4. What is an example of accommodation that you either use or would like to use in your current job?
It is more of an accessory than an accommodation, but I don’t know how I would survive without my Roger Pen / Roger On (or some other device that lets my hearing aids work like headphones – see post on FM systems). At the moment, most meetings I have are on video call, so my Roger Pen is attached to my computer and streams audio directly to my hearing aids. It is also great if I can get presenters to speak into or wear it during meetings, lectures etc.
5. What advice would you give your former self?*
Don’t hide your fire!
I think becoming more and more deaf has increased my ability to advocate for myself, mostly out of necessity. And that seems to have improved my capacity to speak up in general and share my opinion more often.
6. Any funny stories you want to share?
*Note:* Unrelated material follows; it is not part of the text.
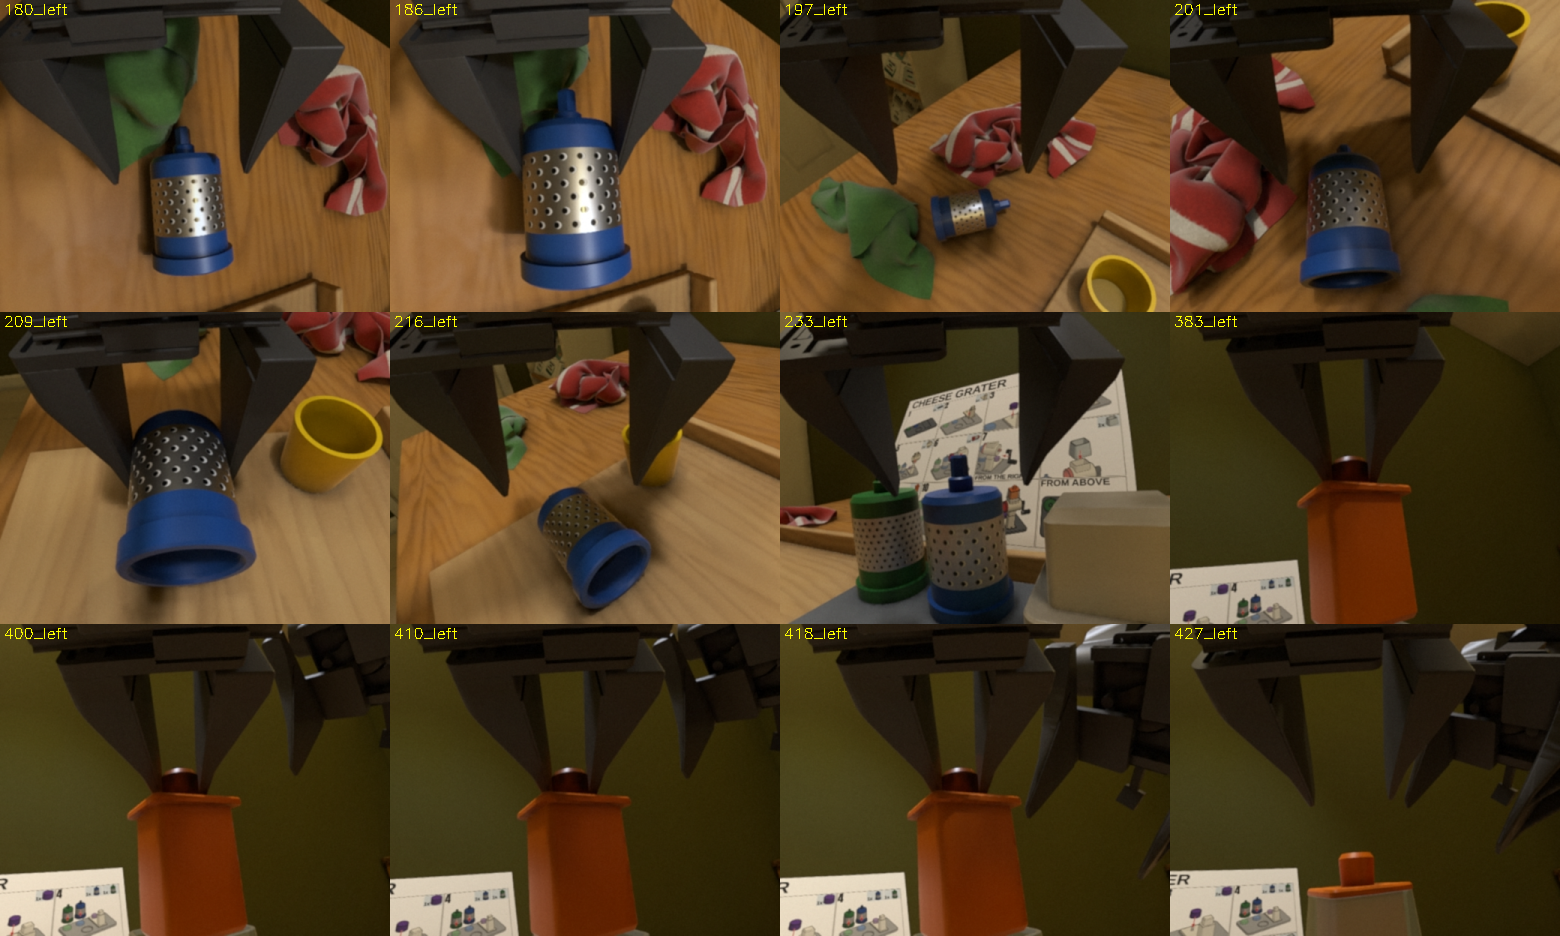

For example: hearing aid batteries going dead at inopportune times, mis-hearing – hearing gaffes, dating with deafness
Remember that notorious-for-mumbling friend I mentioned in the first section? I remember a phone call with them – I think it was shortly before my hearing loss was diagnosed – they were talking about going on holiday and I was really confused because it sounded like they were going on holiday to Frog. We spent what felt like ages trying to establish what the place was. “Frog” evolved into “Frarg” which made even less sense, before I eventually managed to parse “Prague”. More than 15 years later, it is still an in-joke and we occasionally just shout “FRARG!” at each other.